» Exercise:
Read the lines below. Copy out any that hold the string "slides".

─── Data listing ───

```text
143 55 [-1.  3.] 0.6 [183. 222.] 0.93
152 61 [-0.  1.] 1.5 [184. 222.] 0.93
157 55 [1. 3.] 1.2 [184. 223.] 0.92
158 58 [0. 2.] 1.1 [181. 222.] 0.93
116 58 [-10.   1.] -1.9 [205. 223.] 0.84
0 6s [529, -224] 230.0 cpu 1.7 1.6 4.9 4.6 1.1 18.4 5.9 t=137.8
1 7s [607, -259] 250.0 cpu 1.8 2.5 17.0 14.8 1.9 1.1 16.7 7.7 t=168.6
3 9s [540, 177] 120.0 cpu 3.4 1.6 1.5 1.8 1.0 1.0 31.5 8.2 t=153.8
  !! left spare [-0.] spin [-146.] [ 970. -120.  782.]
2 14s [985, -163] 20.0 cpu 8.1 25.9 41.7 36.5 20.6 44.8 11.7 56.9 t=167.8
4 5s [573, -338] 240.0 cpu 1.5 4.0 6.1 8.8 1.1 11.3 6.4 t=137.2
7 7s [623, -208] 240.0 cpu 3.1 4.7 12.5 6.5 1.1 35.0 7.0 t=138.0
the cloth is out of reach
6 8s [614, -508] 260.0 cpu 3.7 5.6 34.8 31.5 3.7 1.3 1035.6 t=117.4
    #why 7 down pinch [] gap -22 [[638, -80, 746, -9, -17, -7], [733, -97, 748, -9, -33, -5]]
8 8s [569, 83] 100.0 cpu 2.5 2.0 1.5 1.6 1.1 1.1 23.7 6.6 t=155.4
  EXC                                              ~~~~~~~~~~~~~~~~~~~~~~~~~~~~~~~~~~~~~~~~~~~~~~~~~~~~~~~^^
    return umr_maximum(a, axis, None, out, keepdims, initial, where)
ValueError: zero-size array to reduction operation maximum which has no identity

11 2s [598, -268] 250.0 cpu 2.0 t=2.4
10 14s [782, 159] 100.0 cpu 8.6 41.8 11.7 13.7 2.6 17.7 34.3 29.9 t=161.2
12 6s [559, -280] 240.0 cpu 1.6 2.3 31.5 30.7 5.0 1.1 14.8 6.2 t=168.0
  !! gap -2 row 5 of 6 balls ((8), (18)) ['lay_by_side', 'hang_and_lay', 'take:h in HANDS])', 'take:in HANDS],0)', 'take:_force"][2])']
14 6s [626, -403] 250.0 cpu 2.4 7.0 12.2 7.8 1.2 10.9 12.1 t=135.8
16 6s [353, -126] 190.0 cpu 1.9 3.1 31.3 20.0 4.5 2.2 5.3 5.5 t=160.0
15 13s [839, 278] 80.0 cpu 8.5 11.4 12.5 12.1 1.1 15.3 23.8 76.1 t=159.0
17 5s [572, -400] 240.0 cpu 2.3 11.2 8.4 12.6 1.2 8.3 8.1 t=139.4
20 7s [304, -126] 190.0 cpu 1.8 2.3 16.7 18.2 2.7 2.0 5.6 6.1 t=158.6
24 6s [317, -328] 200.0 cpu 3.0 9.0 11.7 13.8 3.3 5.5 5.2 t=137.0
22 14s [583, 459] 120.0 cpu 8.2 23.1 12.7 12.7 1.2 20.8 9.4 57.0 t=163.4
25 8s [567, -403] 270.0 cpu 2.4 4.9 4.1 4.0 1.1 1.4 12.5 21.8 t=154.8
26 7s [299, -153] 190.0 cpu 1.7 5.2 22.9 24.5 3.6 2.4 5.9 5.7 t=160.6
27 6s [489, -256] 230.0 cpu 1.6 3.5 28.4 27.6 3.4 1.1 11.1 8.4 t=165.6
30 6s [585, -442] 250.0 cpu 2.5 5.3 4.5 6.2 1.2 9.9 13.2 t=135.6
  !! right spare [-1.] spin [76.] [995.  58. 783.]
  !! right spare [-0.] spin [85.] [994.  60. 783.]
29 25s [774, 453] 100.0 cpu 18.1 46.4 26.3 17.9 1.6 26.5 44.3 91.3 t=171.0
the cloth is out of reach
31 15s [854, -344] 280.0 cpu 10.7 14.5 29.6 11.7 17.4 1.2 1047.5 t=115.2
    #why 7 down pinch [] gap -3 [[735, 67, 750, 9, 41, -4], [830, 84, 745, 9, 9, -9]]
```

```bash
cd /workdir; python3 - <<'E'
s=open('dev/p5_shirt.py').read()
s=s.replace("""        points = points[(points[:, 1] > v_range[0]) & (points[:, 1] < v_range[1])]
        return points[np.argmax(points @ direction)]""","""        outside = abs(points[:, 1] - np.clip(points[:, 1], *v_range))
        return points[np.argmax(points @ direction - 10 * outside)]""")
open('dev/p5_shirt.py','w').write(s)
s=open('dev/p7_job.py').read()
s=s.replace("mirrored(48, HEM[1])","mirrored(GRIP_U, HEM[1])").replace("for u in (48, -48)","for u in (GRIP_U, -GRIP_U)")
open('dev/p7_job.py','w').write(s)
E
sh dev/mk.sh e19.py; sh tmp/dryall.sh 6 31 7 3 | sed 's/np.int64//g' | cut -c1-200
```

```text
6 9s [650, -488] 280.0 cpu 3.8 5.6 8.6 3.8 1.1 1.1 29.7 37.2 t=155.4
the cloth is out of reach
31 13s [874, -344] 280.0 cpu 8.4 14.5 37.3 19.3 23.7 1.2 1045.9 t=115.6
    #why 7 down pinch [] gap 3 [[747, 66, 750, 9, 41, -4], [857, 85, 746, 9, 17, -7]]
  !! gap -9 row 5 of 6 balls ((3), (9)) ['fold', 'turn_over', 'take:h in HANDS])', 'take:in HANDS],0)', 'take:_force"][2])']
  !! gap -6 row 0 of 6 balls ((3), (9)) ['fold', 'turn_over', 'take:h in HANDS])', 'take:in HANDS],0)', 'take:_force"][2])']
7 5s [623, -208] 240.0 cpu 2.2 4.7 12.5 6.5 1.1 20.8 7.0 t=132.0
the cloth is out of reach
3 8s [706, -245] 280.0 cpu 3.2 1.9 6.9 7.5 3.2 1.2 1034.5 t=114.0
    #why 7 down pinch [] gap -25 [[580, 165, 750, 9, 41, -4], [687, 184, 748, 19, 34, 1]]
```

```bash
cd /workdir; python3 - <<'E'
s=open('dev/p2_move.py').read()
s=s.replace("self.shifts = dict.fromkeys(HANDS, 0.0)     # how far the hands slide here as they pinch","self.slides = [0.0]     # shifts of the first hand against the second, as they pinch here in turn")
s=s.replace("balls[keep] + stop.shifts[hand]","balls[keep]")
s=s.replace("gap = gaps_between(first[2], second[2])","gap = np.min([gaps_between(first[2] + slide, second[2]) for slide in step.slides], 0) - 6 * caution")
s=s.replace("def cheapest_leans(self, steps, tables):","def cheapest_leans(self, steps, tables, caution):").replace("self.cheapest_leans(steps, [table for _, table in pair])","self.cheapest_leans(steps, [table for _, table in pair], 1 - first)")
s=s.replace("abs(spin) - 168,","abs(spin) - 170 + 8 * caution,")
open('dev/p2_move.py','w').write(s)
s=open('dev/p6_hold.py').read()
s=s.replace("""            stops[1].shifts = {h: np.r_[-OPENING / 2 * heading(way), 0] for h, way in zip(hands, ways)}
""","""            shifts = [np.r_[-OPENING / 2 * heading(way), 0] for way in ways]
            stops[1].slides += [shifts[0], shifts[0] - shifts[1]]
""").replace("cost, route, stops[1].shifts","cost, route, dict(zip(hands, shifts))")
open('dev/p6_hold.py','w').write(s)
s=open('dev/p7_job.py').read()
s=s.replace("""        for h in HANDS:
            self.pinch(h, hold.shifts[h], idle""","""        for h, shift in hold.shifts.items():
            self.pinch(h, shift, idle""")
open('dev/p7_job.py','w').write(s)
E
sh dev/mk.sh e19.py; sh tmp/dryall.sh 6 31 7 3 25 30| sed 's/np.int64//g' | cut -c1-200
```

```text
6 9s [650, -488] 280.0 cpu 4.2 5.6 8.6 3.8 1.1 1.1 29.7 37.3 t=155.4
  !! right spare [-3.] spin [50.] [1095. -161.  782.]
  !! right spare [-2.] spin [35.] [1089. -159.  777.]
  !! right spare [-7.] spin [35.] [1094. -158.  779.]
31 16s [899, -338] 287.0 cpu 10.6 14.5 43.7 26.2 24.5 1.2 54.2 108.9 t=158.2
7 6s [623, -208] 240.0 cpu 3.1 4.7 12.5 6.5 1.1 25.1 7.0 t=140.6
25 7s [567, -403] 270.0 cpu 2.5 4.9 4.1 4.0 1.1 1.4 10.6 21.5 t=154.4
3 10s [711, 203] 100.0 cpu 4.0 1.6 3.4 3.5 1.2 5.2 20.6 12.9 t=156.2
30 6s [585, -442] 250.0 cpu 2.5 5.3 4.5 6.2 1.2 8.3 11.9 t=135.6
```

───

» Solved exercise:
s=s.replace("self.shifts = dict.fromkeys(HANDS, 0.0)     # how far the hands slide here as they pinch","self.slides = [0.0]     # shifts of the first hand against the second, as they pinch here in turn")
s=s.replace("gap = gaps_between(first[2], second[2])","gap = np.min([gaps_between(first[2] + slide, second[2]) for slide in step.slides], 0) - 6 * caution")
            stops[1].slides += [shifts[0], shifts[0] - shifts[1]]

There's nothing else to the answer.